Ma come hanno concretamente deciso di muoversi le stazioni appaltanti, di fronte alla chance di evitare le gare? L’hanno colta quasi nell’80% dei casi: “Con la procedura aperta sono state assegnate nel 2021 circa il 18,5% delle procedure totali”, scrive Anac, “mentre nel 37,1% e nel 37,6% dei casi (per un totale di ben il 75,7%) le stazioni appaltanti hanno utilizzato rispettivamente una procedura negoziata senza pubblicazione del bando e l’affidamento diretto”. Un altro 5,8% ha optato per la procedura ristretta (comunque una gara) e l‘1% per la procedura negoziata previa pubblicazione del bando.

Che cosa cambierà da luglio, con l’entrata in vigore del nuovo Codice? Poco. Fino ai 150mila euro l’affidamento diretto diventa regola, dai 150mila a 5,3 milioni la stazione appaltante potrà ancora scegliere la procedura negoziata. Le gare continueranno dunque a essere l’eccezione, esattamente come avviene già adesso. Le principali novità sono altre: il via libera al discusso appalto integrato, le liberalizzazione del subappalto a cascata e soprattutto la decisione di frenare ancora una volta l’avanzamento verso la qualificazione delle stazioni appaltanti, ancora oggi oltre 35mila, prevista dal 2016 e sempre rimasta lettera morta.
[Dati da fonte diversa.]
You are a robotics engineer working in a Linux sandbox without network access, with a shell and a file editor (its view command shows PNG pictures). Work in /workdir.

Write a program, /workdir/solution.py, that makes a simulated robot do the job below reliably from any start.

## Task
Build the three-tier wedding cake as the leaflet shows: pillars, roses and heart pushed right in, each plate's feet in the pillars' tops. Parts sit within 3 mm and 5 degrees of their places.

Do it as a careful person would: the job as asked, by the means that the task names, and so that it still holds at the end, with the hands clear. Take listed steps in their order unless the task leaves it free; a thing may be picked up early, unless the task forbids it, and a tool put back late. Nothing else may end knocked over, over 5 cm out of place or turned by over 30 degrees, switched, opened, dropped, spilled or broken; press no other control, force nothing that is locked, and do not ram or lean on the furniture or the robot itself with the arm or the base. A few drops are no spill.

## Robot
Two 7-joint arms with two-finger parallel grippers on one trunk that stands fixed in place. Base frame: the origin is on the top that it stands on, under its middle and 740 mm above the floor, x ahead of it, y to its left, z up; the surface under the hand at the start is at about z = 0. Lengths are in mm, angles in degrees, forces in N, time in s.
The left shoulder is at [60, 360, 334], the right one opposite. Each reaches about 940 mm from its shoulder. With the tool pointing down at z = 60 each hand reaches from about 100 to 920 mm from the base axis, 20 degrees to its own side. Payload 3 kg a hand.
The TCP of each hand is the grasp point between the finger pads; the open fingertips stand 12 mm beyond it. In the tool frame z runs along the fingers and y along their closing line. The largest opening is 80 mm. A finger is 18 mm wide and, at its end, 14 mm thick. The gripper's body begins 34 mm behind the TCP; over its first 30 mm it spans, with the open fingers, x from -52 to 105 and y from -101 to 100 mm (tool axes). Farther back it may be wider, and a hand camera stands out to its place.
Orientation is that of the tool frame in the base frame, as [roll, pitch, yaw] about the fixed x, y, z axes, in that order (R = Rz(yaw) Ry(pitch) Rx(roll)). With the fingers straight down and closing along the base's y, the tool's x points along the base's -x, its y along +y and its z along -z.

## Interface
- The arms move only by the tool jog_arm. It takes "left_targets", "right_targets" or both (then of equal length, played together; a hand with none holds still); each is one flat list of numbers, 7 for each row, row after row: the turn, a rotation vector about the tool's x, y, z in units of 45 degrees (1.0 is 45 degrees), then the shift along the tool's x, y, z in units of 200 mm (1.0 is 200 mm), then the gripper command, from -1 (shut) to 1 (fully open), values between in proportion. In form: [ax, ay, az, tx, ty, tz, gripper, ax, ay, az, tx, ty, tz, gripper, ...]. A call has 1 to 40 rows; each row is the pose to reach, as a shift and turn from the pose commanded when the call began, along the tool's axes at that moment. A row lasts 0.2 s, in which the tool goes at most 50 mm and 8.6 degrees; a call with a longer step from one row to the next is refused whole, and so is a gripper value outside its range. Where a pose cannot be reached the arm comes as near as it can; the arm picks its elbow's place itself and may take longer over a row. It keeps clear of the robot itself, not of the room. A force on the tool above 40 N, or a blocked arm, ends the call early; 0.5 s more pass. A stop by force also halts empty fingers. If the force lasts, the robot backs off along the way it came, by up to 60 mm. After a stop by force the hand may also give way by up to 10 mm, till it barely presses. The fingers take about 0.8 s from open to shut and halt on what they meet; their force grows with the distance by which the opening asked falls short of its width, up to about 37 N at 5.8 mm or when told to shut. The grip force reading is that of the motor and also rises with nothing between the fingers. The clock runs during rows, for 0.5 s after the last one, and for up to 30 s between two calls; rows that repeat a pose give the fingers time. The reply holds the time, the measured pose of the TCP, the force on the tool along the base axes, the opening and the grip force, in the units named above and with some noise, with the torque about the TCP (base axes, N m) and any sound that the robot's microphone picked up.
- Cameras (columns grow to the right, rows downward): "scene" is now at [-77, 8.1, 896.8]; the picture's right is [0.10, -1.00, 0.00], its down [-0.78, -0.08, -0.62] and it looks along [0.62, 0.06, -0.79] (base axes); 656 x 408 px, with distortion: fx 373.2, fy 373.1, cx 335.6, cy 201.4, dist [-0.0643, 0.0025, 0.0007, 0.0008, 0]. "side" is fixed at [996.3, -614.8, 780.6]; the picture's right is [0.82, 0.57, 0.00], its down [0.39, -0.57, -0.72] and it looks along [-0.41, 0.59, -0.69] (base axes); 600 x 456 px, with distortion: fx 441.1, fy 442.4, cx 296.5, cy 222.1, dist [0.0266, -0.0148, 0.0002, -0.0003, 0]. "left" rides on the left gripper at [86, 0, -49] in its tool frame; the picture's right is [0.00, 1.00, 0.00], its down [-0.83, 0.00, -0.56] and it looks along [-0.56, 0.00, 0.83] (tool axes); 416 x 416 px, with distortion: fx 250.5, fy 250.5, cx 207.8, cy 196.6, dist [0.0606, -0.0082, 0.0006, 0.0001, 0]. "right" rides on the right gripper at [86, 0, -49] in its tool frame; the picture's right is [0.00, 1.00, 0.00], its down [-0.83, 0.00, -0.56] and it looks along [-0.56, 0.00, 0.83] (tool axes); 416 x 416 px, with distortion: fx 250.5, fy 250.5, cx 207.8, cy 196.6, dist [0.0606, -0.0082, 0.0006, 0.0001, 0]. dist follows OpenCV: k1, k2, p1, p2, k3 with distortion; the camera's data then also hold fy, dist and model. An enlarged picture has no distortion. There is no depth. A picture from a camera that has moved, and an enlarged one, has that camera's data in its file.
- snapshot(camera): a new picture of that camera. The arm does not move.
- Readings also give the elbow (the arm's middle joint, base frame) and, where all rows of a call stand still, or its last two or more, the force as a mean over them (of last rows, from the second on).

Questo è farina del sacco del governo Meloni, che ha modificato il testo del Consiglio di Stato fissando a 500mila euro la soglia sotto la quale le stazioni non qualificate (leggi i piccoli Comuni) continueranno a gestire appalti senza doversi rivolgere a enti con le competenze necessarie. Secondo il presidente Anac Giuseppe Busia il risultato è che “i lavori e gli acquisti si fanno male, si spende molto di più del necessario e si buttano soldi pubblici. Altrimenti le pubbliche amministrazioni soccombono nella contrattazione con i grandi gruppi privati”. Altro che velocizzazione.